Por la carreta de Guatemala se sube alto, allá donde hace frío y el sol radica.
Recorriendo Guatemala se baja hasta donde el calor te abriga distinto.
Cada paisaje transmite mensajes, historias. Algunos se repiten, algunos se parecen, otros andan por vías paralelas. También existen los que no saben que existen.
Hay uno constante, de las tierras altas a las bajas, de los volcanes a las cuevas.
¡No hay agua!
2016, el tercer año consecutivo de sequía. La tierra cansada sigue intentando darles vida a la milpa, a los pobladores, a los campesinos, a los que llamamos del área rural.

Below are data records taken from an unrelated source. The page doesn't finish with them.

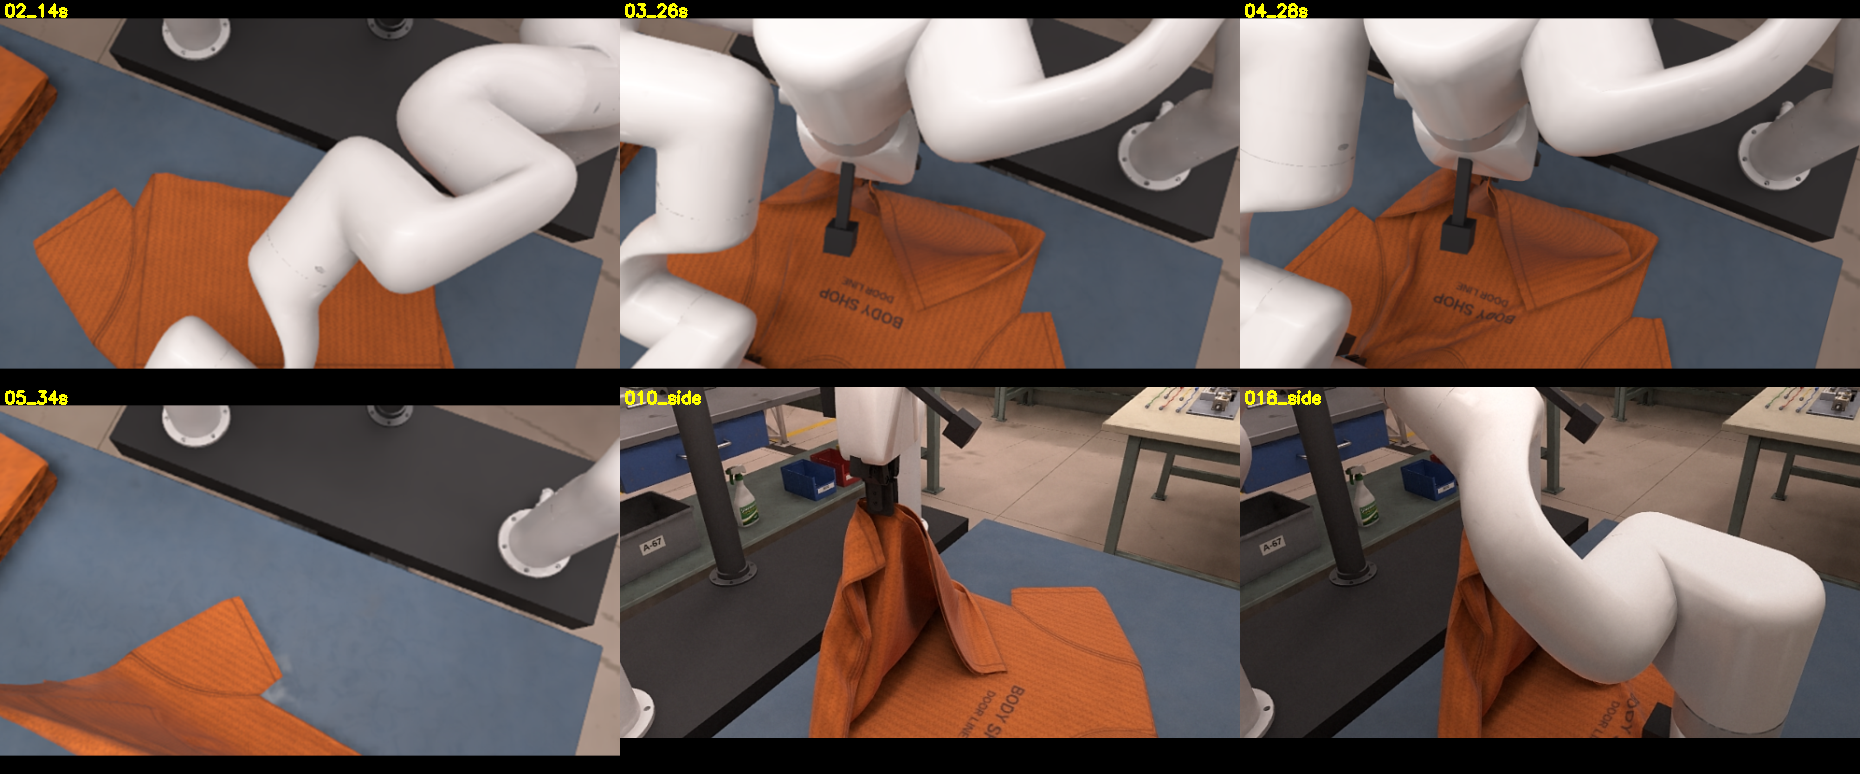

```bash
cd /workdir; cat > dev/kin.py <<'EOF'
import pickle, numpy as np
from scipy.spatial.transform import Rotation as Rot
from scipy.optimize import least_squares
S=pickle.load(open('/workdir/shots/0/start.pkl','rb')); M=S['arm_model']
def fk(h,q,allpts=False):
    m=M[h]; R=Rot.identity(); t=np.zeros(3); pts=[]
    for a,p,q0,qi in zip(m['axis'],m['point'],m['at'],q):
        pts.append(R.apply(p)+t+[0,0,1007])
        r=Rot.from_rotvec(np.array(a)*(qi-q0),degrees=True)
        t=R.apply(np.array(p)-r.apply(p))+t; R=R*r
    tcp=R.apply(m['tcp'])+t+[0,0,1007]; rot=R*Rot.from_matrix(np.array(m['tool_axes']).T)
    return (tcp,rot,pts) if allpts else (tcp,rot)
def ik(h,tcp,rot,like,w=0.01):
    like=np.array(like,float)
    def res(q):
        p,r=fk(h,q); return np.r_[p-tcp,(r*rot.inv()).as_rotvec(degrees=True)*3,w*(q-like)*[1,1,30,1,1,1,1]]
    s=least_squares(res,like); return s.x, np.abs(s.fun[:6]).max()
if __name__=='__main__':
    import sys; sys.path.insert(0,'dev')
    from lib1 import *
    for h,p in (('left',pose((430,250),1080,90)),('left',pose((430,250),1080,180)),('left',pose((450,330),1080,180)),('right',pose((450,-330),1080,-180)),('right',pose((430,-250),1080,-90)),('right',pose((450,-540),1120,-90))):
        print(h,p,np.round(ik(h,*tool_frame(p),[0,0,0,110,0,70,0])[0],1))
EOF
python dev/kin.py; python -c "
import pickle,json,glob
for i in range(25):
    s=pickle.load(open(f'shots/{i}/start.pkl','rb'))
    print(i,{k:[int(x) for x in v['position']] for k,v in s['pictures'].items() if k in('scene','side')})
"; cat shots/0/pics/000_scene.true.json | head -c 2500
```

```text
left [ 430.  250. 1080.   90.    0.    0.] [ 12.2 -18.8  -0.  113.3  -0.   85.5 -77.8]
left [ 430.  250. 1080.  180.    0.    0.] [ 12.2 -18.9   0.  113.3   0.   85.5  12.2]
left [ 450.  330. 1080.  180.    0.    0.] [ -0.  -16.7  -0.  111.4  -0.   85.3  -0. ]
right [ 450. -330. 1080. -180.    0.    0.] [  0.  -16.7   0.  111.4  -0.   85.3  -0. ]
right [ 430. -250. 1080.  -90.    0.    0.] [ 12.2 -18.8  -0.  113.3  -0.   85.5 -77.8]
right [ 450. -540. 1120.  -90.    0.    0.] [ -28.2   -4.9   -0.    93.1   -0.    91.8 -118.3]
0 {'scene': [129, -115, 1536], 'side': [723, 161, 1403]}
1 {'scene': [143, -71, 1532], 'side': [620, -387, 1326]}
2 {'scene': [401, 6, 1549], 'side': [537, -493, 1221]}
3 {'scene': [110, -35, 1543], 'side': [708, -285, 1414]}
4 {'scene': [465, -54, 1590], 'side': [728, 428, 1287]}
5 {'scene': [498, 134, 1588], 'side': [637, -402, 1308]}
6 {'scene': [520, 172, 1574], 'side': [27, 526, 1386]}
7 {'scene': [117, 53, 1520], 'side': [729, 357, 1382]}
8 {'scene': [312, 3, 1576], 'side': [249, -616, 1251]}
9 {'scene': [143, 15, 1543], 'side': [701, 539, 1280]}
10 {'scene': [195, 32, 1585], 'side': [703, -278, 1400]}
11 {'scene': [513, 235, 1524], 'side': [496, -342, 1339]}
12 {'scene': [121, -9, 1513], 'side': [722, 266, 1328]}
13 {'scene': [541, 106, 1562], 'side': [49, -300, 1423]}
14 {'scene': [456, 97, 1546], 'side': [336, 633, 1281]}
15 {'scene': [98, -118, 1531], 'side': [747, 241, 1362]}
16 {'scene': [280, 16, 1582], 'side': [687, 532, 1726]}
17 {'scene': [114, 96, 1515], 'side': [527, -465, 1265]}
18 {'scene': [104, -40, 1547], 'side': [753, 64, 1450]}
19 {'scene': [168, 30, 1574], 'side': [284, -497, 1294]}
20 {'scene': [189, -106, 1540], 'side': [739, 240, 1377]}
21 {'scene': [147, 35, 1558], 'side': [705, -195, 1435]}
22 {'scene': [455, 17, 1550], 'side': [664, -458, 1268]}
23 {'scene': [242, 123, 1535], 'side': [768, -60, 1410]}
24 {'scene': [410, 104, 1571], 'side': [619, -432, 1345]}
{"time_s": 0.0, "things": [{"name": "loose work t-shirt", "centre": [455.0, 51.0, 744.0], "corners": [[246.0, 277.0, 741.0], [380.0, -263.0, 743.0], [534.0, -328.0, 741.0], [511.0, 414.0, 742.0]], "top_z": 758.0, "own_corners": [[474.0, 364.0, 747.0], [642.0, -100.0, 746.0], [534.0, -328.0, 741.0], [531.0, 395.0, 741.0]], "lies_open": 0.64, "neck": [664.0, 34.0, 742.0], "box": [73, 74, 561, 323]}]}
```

En esta mezcla de paisajes semiurbanos, rurales, campesinos, agrícolas es de donde se extrae vida para toda esta nación y placeres para las demás.
Y así, los caminos.
Los caminos cuentan historias, explican.
Papá e hijo, con las fuerzas contadas, rellenan los hoyos que dibujan las carreteras rurales. Los rellenan de esperanza, de piedad. Buscan un milagro, un pasante. Alguien, pues, que perciba el desaliento de quien intenta sobrevivir.
Con un gesto mecánico, urbano-capitalino, extiendo unos quetzales. El niño los recibe con tristeza y frustración. Me pide unas tortillas. ¡Qué estúpida! La pobreza rural, la pobreza extrema, esa pobreza pide comida.
En cada carretera de este país se puede leer el grado de pobreza de su entorno, su viruela o su piel tersa.
Estás inaccesible, estás excluido. La inaccesibilidad es una decisión política.
Las montañas que un día fueron refugio siguen siendo la vida para generaciones que obedecen al régimen de la supervivencia.
Allí, en esas montañas, nace el agua abundante y pura. Tímida se esconde pronto bajo la tierra y deja a los sobrevivientes sedientos, a las tierras agrietadas, a las milpas bajas.
Camino, guiada por Mario, de San José Frontera, Huehuetenango, hacia Yolnajab o laguna Brava.
El paisaje era claro, y aún así escupí una pregunta que debí callar: «¿Cuál es la comida favorita de aquí?».
—Aquí somos pobres —respondió.
El silencio ganó. Seguimos caminando.
Lo que vino: cenotes, uno tras otro, uno tras otro, uno tras otro, cenotes turquesa, cenotes hondos, cenotes improbables, esmeraldas líquidas, Negro Caracol: tanta belleza alberga tanta pobreza.
De vuelta a Chaculá, por una ruta escabrosa como las vértebras de un tiranosaurio, Diego e Isabel vistieron el paisaje con su memoria.
Ambos son sobrevivientes de la masacre de San Francisco, Huehuetenango, ordenada por el Ejército el 17 de julio de 1982.
Pasamos frente a lo que algún día fue su hogar. Nos detuvimos. Allí solo quedan una ruina maya no identificada y un árbol viejo.
Mateo, nuestro conductor, arrancó el carro y seguimos nuestro camino. Yo volteé la mirada y desde el asiento trasero adiviné la mirada vidriosa de Diego sentado en la palangana del picop. Por unos breves instantes, mientras nos alejábamos, el fantasma de San Francisco me hipnotizó. Regresé la mirada y la crucé con la de Isabel, a mi lado. Compartimos unas lágrimas, cómplices, calladas.